Environmental Ethics and Biodiversity

Chapter 6: Ecosystem Services

  • Definition: Ecosystem services are the various benefits that humanity derives from ecosystems.

  • Categories of Ecosystem Services:

    • Provisioning Services: Products obtained from ecosystems, including:

    • Food: Essential nutrition obtained from various sources.

    • Medicine: Therapeutic substances derived from biological organisms.

    • Consumable goods: Products that can be used up, such as timber and fiber.

    • Non-consumable goods: Resources that provide benefits without being consumed.

    • Regulating Services: Natural regulatory processes provided by ecosystems to maintain environmental balance, including:

    • Climate Regulation: Ecosystems help stabilize or moderate climate extremes.

    • Soil Fertility: Ecosystems contribute to the health and nutrient availability of soil.

    • Water: Ecosystems filter and purify water, maintaining its quality.

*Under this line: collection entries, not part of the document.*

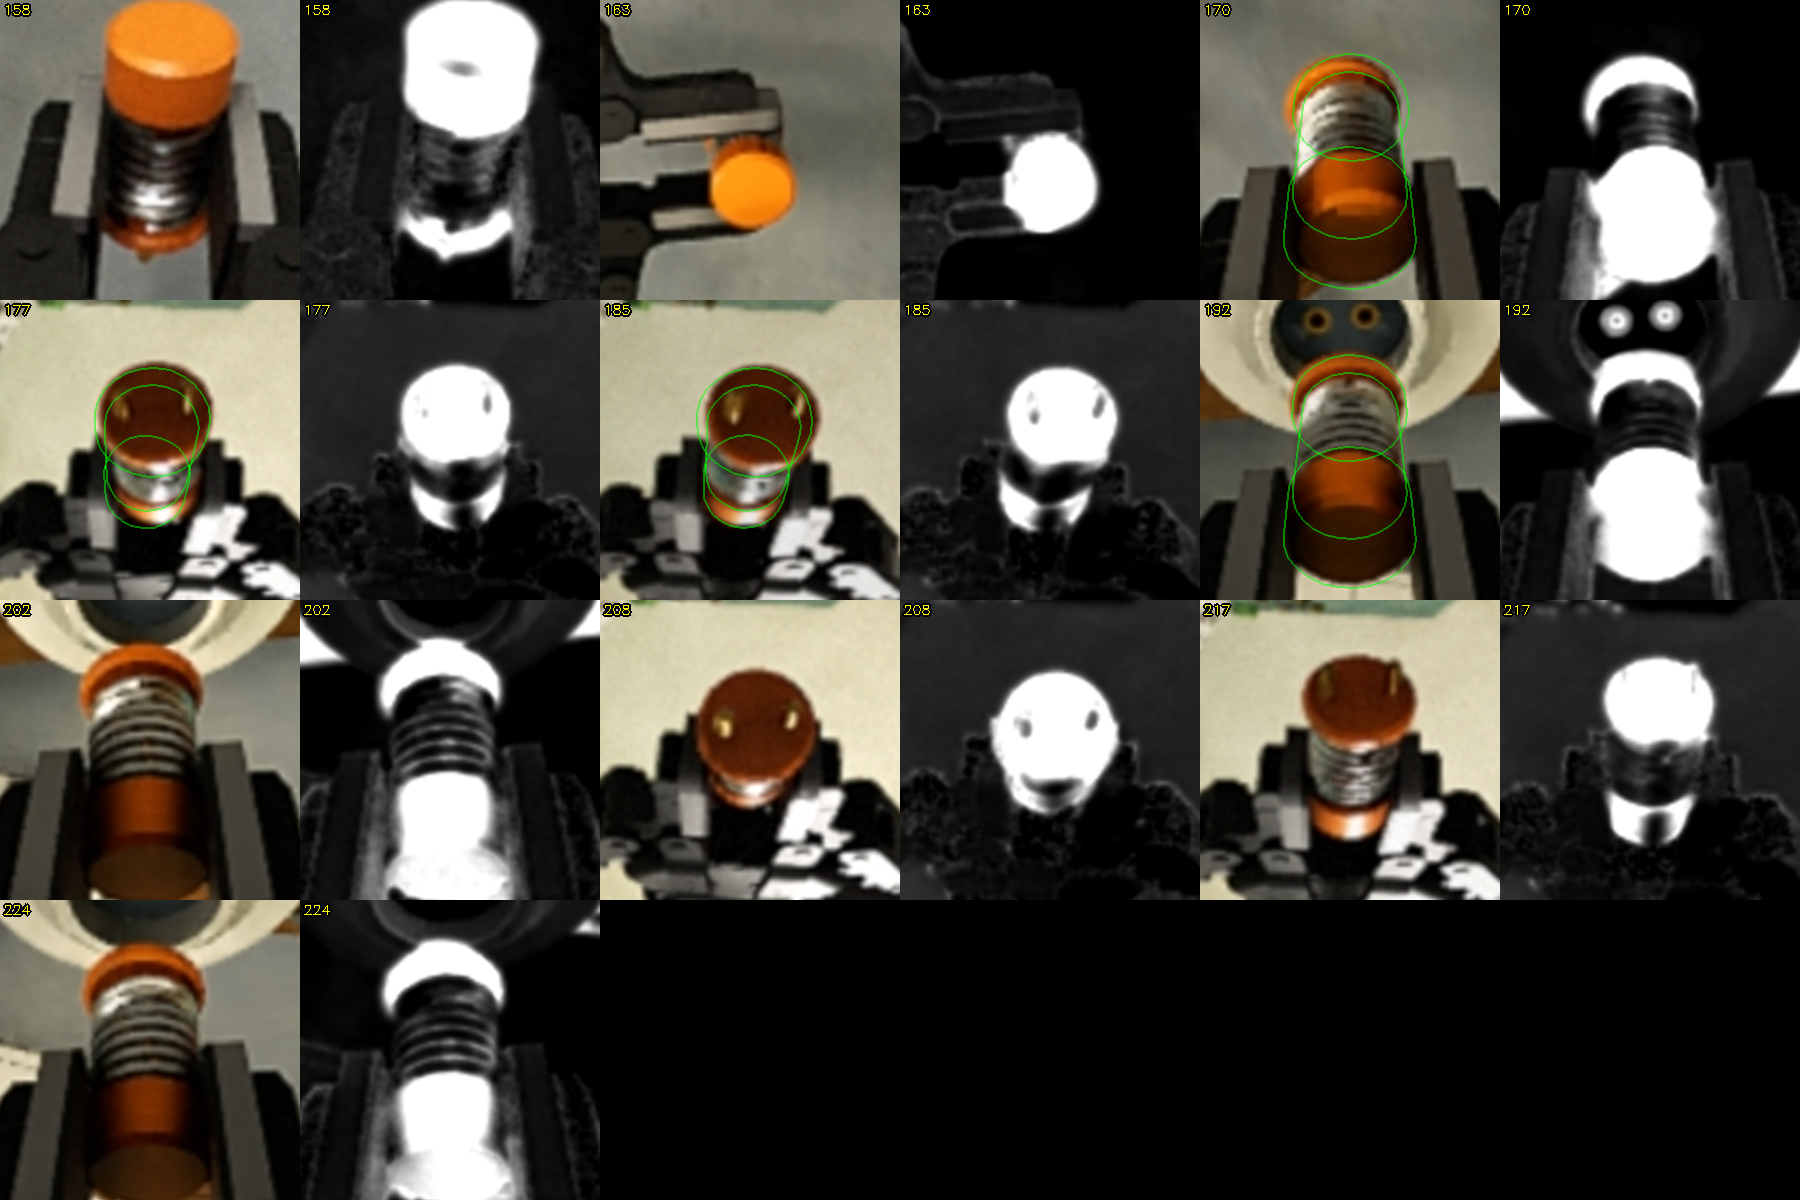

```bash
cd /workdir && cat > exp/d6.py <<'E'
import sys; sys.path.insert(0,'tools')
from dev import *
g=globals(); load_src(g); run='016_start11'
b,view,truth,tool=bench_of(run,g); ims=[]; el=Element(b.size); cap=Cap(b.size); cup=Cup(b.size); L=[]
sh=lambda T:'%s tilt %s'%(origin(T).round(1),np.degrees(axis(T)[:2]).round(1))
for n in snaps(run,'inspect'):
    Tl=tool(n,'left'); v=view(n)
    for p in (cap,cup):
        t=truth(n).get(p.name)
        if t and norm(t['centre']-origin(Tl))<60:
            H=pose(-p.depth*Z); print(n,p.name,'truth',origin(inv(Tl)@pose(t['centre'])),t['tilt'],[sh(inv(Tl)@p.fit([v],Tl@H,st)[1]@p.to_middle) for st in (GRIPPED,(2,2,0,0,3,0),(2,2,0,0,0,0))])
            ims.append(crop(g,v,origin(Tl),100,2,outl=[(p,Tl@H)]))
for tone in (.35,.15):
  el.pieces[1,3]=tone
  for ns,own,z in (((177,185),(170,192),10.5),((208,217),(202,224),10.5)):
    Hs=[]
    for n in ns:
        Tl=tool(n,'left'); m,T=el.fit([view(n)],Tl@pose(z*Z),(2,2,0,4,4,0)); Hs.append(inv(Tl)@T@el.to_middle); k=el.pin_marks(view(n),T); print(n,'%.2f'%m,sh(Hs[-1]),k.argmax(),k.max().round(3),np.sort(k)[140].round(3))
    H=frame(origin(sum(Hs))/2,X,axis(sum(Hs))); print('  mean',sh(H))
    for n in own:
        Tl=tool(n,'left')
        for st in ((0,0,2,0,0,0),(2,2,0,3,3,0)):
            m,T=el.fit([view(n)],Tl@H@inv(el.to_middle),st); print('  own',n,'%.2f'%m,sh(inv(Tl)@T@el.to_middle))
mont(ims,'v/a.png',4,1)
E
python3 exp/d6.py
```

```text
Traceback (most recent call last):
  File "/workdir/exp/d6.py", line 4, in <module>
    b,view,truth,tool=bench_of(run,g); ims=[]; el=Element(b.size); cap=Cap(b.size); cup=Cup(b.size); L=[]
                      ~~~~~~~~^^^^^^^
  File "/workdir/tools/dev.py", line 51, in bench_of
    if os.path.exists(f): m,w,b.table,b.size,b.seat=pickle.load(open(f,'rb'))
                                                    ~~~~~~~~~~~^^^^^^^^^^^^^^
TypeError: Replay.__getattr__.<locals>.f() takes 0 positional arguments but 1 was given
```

    • Pollination: Essential for biodiversity and agricultural productivity.

    • Erosion Control: Prevention of soil loss due to water or wind.

    • Supporting Services: Underpinning processes essential for the maintenance of ecosystems, including:

    • Nutrient Recycling: Reuse of nutrients within ecosystems.

    • Air and Water Purification: Natural processes that cleanse the environment.

    • Pest Control: Natural regulation of pest populations through predator-prey dynamics.

    • Cultural Services: Non-material benefits obtained from ecosystems, including:

    • Recreation: Activities in nature that promote health and well-being.

    • Spiritual/Religious: Cultural practices and beliefs connected to nature.

    • Health/Well-being: Ecosystems enhance human resilience and mental health.

Niche Partitioning

  • Definition: The process whereby similar species exploit the limited resources in an ecosystem by dividing them temporally or spatially to increase efficiency.

    • Example of Niche Partitioning: Several species may have different hunting times or foraging areas, minimizing direct competition.

Lyme Disease and Biodiversity

  • Dilution Effect: A biological mechanism where the replacement of competent hosts (which can carry and transmit Lyme disease) by less competent hosts reduces Lyme disease prevalence.

Chapter 8: Extinction

  • Definition of Extinction: The loss of a species that occurs when its last individual dies.

  • IUCN (International Union for Conservation of Nature): Organization recognizing the extinction status of species across the globe.

    • Conservation Status: The IUCN Red List identifies species facing extinction risks, using well-defined biological criteria for evaluation.

    • Levels of Extinction:

    • Locally Extinct: Species no longer found in areas where they were once common.

    • Globally Extinct: Species that no longer exist anywhere on Earth.

    • Ecologically Extinct: Species that exist but are so rare that their ecological role is essentially eliminated.

  • Amphibians at Risk: Amphibian species are at highest risk for extinction due to habitat loss, which impacts them doubly because many amphibians have two habitats (aquatic and terrestrial).

    • Causes of Risk:

    • Drought

    • Sensitivity to pesticides

    • Chytrid fungus infection

    • Increased predation from invasive species.

Environmental Change: Major Threats to Species

  • Major Forms of Environmental Change:

    • Invasive Species: Non-native species that disrupt the ecosystems into which they are introduced.

    • Habitat Loss: The complete destruction of habitats, leading to loss of biological communities and ecological functions.

    • Overexploitation: Unsustainable harvesting of species or resources at rates faster than they can replenish.

    • Climate Change: Long-term shifts in temperature and weather patterns affecting ecosystems and species.

Chapter 9: Habitat Loss

  • Definition of Habitat Loss: The complete elimination of a habitat, along with its biological communities and ecological functions.

  • Habitat Fragmentation: The subdivision of larger continuous habitats into smaller patches, often leading to increased biodiversity loss.

  • Degradation of Habitat: Human activities that make remaining habitats less conducive to life, such as pollution or unsustainable agriculture practices.

    • Drivers of Habitat Loss:

    • Urbanization

    • Agriculture (e.g., palm oil plantations)

    • Extractive industries (e.g., logging)

Chapter 10: Overexploitation

  • Definition of Overexploitation: The excessive harvesting of renewable resources, which leads to the depletion of those resources.

  • Types of Overexploitation:

    • Commercial Exploitation: Driven by economic incentives, leading to illegal wildlife trafficking.

    • Subsistence Exploitation: Unsustainable hunting practices for food.

    • Recreational Exploitation: Hunting for sport without consideration of ecological effects.

  • CITES (Convention on International Trade in Endangered Species of Wild Fauna and Flora): A treaty designed to protect endangered species by regulating international trade and promoting sustainable practices.

  • Bushmeats: Hunting wildlife for food, often leading to zoonotic diseases due to increased human-animal interactions and can sometimes help control wildlife populations.